The decision of market regulator Securities and Exchange Board of India (Sebi) to allow lenders to convert part or all of their debt into equity in case of defaults will help banks reduce their bad assets, SBI MD P Pradeep Kumar told CNBC-TV18’s Latha Venkatesh and Sonia Shenoy.
“We had been requesting this for long,” he said.
According to the decision taken at a Sebi board meeting yesterday, banks can now swap their bad debts for equity without adhering to strict guidelines that are usually outlined takeover, such as pricing equity at historical market price or tendering an open offer for minority shareholders.
The regulator said it would later publish an equity pricing formula for such conversions based upon face value or fair value instead of historical market price.
Below is the transcript of the interview on CNBC-TV18.
Latha: What does this mean for banks? Was this the one reason why you were not able to convert debt into equity and take over bad assets?
A: We have been requesting Reserve Bank of India (RBI) and Securities and Exchange Board of India (Sebi) for this enablement. The Sebi takeover code had a pricing for the conversion of our debts or interest into equity for listed companies as the higher of average of the last six months or the last fortnight. This we thought was not the right conversion price for debt or interest for stressed companies.
So, we had been requesting the RBI to intervene with Sebi for changing this formula which we thought was in the favour of the minority shareholders but not in the interest of the financial institutions.
We will have to see the fine print, what are all the details for the conversion but that is what I have seen is that it will be either at face value, at fair value. This will enable banks to convert in a stressed company to convert their debt or interest into equity.
Latha: It says you can’t go below face value as well it says that banks have to take over at least 51 percent of the equity. Does that restrict the number of cases?
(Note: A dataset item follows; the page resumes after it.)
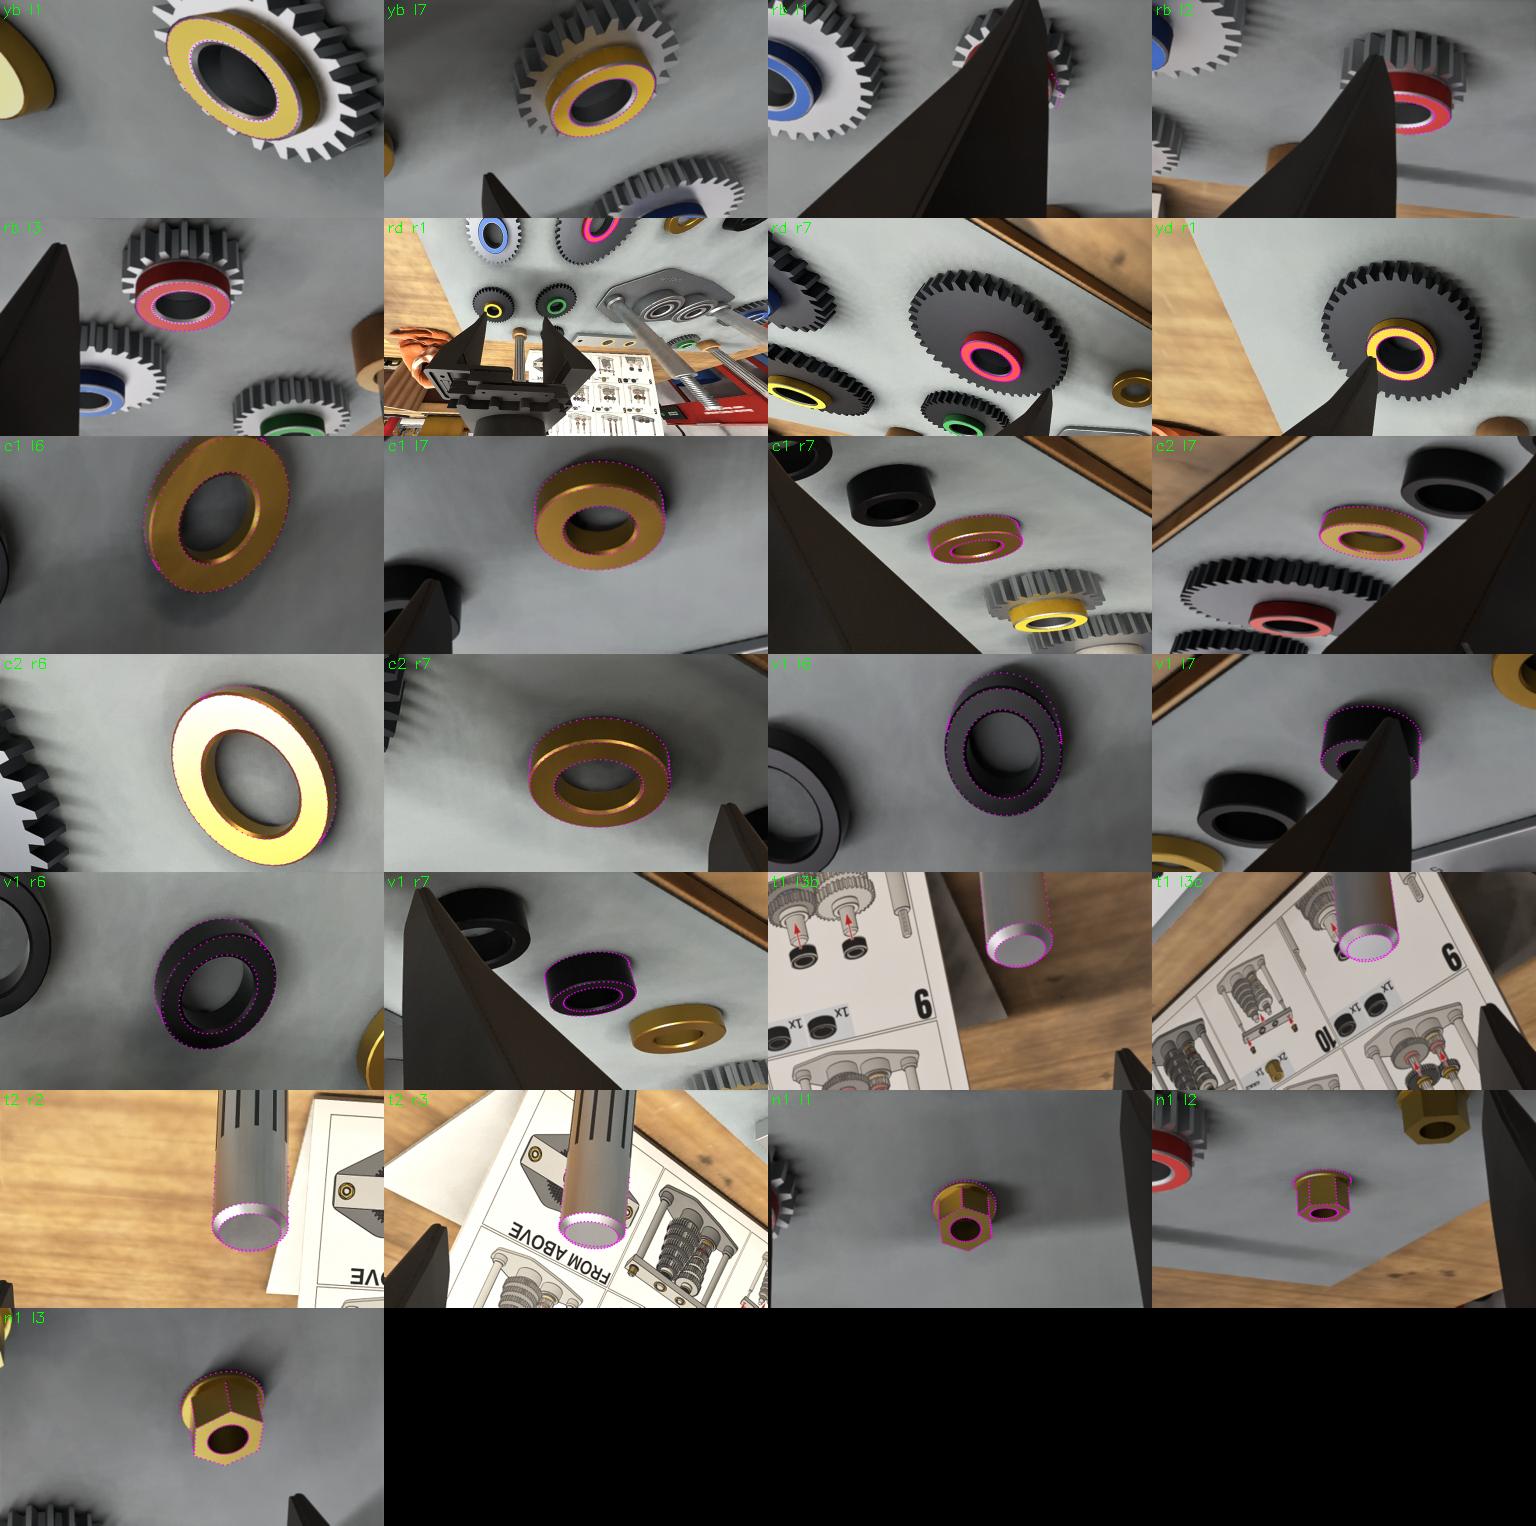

A: It does restrict. Whether it is restrictive below 51 percent or you should have 51 percent prior to the conversion I was not too sure. We will have to wait for the guidelines. If we have to get the minimum of 51 percent it could be slightly difficult; there will be many cases before conversion where we will not have a very high percentage of shares pledged with us.
Sonia: Since we don’t have the final guidelines do you have any indication of how these new norms will help alleviate the non performing asset (NPA) issues or the stressed assets issues?
A: There will be no immediate effect. It will give us an ability to convert maybe at the right price. When we are able to convert at right price perhaps the lenders will have close to 51 percent and it will be easy to lookout for a buyer who will be interested in this stressed asset which we are not able to do right now.
Latha: I was speaking to a bunch of bankers over the weekend and they were pretty disturbed by the prices for coal as well as the trend that will become evident for all mines, all minerals. They were worried that a lot of power companies will now even those otherwise able to pay their loans may not be able to. Do you fear that this specifically will push more power companies into non performing loans (NPLs)?
A: We have to look at each company separately because each company has a bid different at rates. We have been talking to all the major companies which have won the coal blocks. So, as of now we don’t have any great fear of additional stress in the power portfolio which we have. However, we have not had discussions with all the companies; we will have to wait and see how the coal prices will affect the ability of the companies to repay.